Abbiamo frequentemente parlato di tematiche inerenti condominio e locazioni, ed ovviamente continueremo a farlo, in considerazione della rilevanza pratica che hanno le questioni legali in questi ambiti. Più volte abbiamo utilizzato l’espressione “parti comuni“, che per la legge ha un significato ben preciso. Qui di seguito vogliamo soffermarci proprio su questo significato, onde fare chiarezza una volta per tutte ed evitare così equivoci e fraintendimenti in materia condominiale.
Parti comuni condominiali: qual è l’articolo del Codice Civile in proposito
C’è un articolo del Codice Civile, ovvero l’art. 1117, che ha proprio lo scopo di definire e chiarire quali sono le parti comuni dell’edificio condominiale. In esso infatti vi si trova scritto che dette parti “sono oggetto di proprietà comune dei proprietari delle singole unità immobiliari dell’edificio“. In quanto tali, dette parti possono dunque definirsi “condominiali”. Ma quali sono in concreto queste parti? Per la risposta, richiamiamo il testo del citato articolo:
- tutte le parti dell’edificio necessarie all’uso comune, come il suolo su cui sorge l’edificio, le fondazioni, i muri maestri, i pilastri e le travi portanti, i tetti e i lastrici solari, le scale, i portoni di ingresso, i vestiboli, gli anditi, i portici, i cortili e le facciate;
- le aree destinate a parcheggio nonché i locali per i servizi in comune, come la portineria, incluso l’alloggio del portiere, la lavanderia, gli stenditoi e i sottotetti destinati, per le caratteristiche strutturali e funzionali, all’uso comune;
- le opere, le installazioni, i manufatti di qualunque genere destinati all’uso comune, come gli ascensori, i pozzi, le cisterne, gli impianti idrici e fognari, i sistemi centralizzati di distribuzione e di trasmissione per il gas, per l’energia elettrica, per il riscaldamento ed il condizionamento dell’aria, per la ricezione radiotelevisiva e per l’accesso a qualunque altro genere di flusso informativo, anche da satellite o via cavo, e i relativi collegamenti fino al punto di diramazione ai locali di proprietà individuale dei singoli condomini, ovvero, in caso di impianti unitari, fino al punto di utenza, salvo quanto disposto dalle normative di settore in materia di reti pubbliche.
L’articolo in oggetto classifica le parti comuni in tre tipologie differenti, in base a quella che è la loro relazione con il caseggiato cui si riferiscono.
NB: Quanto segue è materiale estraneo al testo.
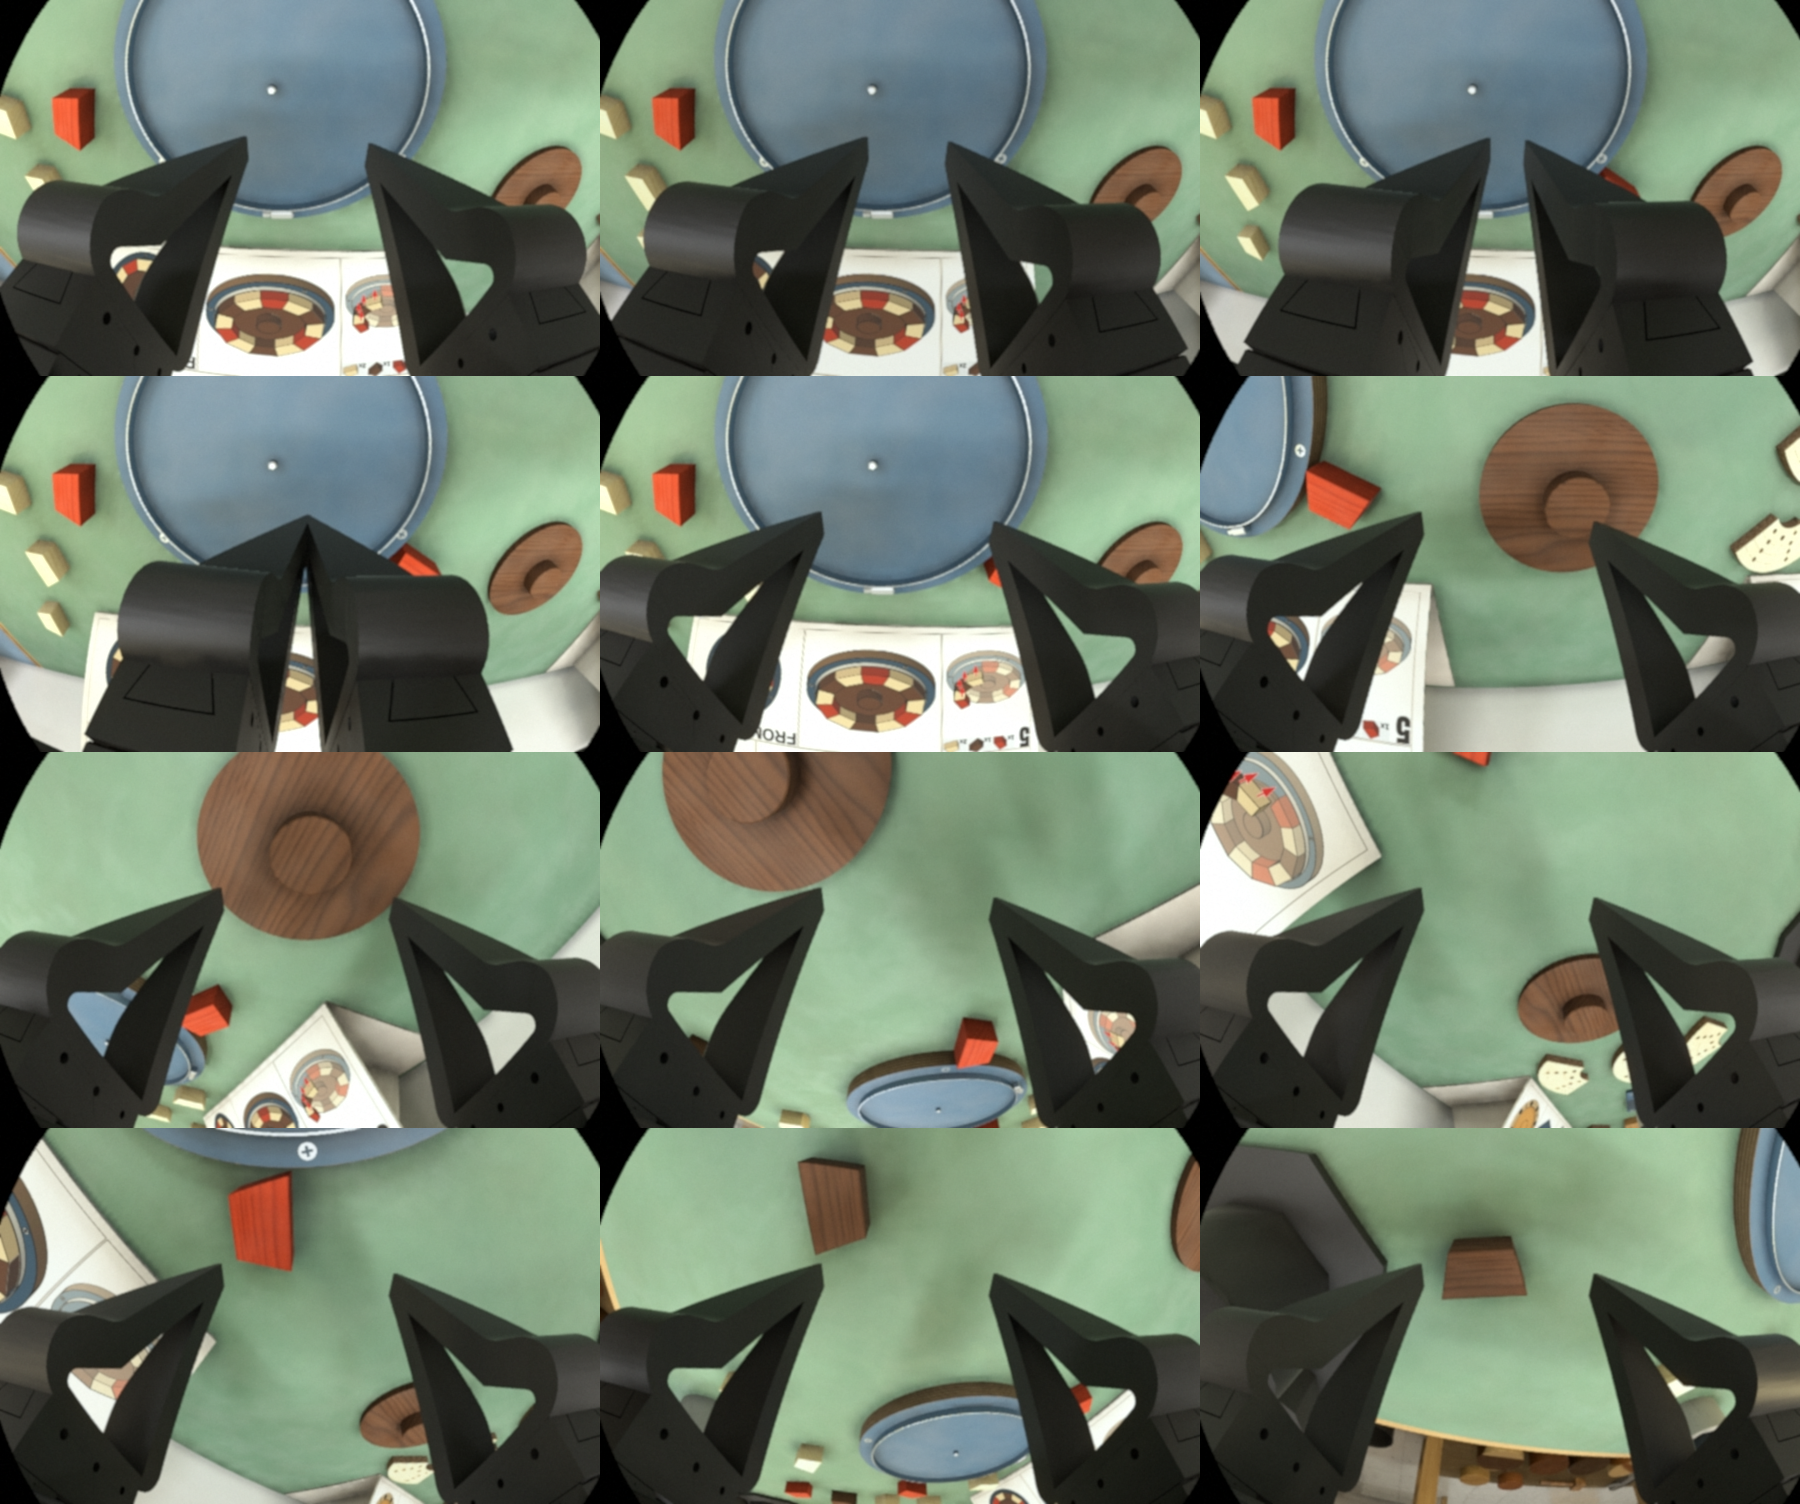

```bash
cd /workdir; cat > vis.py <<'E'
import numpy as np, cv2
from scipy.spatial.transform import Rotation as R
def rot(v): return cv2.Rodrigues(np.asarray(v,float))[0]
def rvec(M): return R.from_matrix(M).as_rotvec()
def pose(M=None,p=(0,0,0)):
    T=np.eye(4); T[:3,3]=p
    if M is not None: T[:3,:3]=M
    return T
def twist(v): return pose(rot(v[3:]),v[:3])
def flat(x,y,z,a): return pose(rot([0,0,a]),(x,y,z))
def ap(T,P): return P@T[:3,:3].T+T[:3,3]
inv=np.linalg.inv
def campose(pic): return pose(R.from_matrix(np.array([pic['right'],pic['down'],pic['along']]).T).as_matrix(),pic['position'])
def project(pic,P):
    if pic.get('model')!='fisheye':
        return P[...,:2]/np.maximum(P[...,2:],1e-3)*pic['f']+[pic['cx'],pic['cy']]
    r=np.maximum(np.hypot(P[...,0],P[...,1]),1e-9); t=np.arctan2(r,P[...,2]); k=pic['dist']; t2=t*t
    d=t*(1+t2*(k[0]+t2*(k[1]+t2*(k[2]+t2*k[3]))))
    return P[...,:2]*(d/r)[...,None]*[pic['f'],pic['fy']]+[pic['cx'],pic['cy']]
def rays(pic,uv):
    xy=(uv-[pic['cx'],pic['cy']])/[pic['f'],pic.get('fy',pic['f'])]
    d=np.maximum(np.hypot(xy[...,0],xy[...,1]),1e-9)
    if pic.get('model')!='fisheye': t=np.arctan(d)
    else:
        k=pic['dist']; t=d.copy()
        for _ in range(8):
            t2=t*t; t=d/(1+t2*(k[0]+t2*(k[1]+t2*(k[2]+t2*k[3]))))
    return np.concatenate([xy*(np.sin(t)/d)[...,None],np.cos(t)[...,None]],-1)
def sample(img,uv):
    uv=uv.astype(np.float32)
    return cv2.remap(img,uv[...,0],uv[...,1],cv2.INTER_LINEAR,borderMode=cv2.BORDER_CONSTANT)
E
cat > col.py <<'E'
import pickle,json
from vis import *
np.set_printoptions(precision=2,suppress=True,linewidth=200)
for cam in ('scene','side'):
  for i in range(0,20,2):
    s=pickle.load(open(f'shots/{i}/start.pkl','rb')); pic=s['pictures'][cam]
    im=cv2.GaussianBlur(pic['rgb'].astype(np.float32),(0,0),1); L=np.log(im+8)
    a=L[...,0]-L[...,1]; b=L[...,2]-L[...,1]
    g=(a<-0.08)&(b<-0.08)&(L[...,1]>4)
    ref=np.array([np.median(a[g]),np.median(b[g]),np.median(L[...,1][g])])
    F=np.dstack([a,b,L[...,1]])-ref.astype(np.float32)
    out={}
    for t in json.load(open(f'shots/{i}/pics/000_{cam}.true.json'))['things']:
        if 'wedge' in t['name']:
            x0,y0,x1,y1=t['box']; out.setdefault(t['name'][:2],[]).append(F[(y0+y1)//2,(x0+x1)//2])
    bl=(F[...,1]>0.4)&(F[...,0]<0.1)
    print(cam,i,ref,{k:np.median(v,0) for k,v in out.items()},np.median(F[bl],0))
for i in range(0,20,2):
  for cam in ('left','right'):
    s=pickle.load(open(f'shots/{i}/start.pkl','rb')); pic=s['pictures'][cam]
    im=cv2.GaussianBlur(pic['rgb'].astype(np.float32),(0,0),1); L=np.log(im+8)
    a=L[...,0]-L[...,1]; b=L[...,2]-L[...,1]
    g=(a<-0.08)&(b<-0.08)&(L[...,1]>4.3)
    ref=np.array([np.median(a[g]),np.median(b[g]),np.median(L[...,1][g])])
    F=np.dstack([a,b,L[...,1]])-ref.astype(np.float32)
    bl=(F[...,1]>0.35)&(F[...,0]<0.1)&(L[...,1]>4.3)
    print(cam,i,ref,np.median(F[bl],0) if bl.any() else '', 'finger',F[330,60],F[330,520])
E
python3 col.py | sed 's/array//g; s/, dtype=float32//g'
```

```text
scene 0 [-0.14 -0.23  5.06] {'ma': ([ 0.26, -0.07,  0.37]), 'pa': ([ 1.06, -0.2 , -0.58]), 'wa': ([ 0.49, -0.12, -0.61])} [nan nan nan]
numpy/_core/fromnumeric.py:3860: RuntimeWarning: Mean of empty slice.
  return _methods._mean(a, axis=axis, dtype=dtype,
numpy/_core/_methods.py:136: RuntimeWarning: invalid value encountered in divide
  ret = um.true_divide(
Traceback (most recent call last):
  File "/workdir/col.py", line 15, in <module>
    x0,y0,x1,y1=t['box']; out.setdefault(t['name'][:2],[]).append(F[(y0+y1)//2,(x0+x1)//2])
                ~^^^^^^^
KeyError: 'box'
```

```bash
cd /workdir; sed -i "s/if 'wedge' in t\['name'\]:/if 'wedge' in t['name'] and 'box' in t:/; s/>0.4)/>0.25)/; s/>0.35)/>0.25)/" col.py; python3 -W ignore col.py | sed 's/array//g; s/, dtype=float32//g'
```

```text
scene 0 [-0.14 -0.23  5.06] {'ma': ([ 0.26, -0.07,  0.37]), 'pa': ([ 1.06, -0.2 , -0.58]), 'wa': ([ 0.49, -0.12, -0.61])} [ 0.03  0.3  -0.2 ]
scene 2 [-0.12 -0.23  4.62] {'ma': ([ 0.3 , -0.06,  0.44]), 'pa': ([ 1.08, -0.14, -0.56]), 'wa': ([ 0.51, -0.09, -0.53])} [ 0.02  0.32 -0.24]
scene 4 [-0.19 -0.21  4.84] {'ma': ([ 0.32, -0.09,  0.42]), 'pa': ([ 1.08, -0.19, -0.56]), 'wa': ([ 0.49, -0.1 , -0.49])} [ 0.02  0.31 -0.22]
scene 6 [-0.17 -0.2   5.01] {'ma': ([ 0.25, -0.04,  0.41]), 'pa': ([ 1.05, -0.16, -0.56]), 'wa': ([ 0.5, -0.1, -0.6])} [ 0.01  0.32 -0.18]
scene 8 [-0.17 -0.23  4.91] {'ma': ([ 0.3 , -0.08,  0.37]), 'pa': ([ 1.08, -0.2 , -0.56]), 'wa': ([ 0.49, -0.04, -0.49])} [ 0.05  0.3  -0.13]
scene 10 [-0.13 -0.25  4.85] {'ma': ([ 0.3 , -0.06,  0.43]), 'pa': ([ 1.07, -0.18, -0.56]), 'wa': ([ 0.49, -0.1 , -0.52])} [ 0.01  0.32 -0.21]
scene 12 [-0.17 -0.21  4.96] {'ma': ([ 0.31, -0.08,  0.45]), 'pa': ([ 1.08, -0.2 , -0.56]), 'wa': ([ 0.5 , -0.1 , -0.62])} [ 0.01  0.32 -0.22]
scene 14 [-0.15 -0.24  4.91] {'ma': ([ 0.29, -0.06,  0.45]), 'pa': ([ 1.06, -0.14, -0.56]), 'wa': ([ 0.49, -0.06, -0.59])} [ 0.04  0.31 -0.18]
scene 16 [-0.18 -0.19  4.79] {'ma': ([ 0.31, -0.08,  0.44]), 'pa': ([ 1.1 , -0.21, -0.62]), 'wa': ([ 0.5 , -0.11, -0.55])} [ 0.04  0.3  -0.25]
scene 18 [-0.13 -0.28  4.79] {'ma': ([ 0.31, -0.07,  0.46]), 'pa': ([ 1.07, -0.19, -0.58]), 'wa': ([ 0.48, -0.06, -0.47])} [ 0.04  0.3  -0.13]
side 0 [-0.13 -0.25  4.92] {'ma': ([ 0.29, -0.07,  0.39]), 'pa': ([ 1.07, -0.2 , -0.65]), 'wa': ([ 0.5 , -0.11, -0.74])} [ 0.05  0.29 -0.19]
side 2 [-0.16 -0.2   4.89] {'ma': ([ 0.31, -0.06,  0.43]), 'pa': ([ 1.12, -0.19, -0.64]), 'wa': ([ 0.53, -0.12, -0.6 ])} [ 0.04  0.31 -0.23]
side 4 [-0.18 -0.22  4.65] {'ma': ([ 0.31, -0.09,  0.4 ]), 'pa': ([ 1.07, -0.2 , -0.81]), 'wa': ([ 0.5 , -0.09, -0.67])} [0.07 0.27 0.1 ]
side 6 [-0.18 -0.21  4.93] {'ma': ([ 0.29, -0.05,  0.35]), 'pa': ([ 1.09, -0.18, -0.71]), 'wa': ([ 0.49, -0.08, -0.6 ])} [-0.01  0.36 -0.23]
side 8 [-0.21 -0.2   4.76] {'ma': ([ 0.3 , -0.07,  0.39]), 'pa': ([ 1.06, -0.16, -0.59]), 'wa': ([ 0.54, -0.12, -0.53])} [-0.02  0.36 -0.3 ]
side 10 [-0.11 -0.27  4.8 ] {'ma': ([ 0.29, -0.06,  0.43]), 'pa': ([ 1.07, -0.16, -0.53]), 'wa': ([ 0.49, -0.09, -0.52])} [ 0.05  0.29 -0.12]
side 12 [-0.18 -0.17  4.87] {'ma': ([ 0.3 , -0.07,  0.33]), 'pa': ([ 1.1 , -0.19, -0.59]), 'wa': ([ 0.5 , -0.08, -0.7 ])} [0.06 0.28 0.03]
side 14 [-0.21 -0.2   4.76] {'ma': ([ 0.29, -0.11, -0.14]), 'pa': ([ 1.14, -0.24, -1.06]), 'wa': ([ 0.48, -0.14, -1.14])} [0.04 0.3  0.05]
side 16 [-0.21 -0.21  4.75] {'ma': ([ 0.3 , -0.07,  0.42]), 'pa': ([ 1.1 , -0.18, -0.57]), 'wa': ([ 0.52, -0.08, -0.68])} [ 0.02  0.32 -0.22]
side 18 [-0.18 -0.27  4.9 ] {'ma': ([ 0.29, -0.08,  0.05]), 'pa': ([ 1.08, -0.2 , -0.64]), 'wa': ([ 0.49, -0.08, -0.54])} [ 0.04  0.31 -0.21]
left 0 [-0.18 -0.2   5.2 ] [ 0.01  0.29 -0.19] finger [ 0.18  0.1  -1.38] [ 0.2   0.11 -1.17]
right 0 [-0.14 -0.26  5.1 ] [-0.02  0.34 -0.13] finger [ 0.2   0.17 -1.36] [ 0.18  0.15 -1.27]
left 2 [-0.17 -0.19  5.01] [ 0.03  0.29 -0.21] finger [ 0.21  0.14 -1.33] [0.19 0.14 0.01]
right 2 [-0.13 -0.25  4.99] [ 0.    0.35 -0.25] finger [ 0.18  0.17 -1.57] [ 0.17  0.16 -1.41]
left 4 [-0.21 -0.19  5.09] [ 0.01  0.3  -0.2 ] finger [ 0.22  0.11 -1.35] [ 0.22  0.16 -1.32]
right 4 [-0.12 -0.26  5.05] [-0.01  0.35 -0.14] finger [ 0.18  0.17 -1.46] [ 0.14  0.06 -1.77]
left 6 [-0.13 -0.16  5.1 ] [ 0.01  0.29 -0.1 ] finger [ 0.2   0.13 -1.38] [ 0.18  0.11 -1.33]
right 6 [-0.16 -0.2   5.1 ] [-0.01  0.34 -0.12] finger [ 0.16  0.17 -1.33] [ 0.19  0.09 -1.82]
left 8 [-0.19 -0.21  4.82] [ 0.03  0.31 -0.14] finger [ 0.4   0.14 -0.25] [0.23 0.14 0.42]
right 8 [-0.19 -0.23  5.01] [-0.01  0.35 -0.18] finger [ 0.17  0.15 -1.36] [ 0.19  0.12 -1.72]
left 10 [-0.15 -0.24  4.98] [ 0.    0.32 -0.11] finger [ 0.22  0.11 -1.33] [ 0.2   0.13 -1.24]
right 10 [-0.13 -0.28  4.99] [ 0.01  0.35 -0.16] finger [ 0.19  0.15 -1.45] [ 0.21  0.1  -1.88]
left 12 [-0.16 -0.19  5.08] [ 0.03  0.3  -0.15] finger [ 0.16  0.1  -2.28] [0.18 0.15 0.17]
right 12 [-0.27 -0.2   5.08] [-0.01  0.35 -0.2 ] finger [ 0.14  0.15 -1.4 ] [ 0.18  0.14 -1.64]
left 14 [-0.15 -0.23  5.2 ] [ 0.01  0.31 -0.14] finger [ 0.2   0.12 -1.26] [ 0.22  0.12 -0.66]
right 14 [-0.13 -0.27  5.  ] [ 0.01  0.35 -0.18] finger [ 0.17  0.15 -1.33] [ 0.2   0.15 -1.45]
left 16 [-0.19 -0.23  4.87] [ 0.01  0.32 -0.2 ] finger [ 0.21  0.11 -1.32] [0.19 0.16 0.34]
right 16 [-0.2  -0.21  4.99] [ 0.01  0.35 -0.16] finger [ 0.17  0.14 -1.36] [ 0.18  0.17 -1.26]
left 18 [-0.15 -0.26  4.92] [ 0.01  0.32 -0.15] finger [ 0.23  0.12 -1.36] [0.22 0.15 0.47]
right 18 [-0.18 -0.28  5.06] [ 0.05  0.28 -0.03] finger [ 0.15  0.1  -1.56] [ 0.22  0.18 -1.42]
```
Abbiamo dunque:
- parti strutturali e che formano l'”ossatura” dell’edificio (come i muri maestri e le fondazioni);
- parti o locali accessori mirati ad essere servizio generale dell’edificio;
- opere, impianti ed altri manufatti la cui presenza, pur non essendo obbligatoria, è però utile al godimento e servizio comune.
La presunzione di condominialità di dette parti
Secondo le regole del diritto civile, sussiste una vera e propria presunzione di appartenenza al condominio delle parti comuni dell’edificio (cd. “presunzione di condominialità”), a meno che una certa parte del caseggiato non sia espressamente attribuita in proprietà esclusiva ad uno dei condomini, in base ad un titolo. Infatti, al comma 1 del citato articolo si trova scritto: “se non risulta il contrario dal titolo“. Aprendo una breve parentesi, ricordiamo che per titolo deve intendersi l’atto o l’insieme di atti (il regolamento contrattuale o il complesso degli atti di acquisto delle singole unità immobiliari o anche l’usucapione o il testamento) che hanno generato il condominio.
Tuttavia, per sussistere, detta presunzione deve essere fondata sulla destinazione della parte comune all’uso e al godimento comune: ciò deve emergere da fattori oggettivi, vale a dire dall’attitudine della parte comune ad essere di servizio o di godimento comune. Queste sono state le conclusioni della giurisprudenza che, pertanto, fanno altresì dedurre che l’elenco sopra riportato non è tassativo, ovvero anche elementi del fabbricato, non ricompresi nella lista di cui sopra, possono essere considerati parti comuni, come già peraltro emerso in varie sentenze.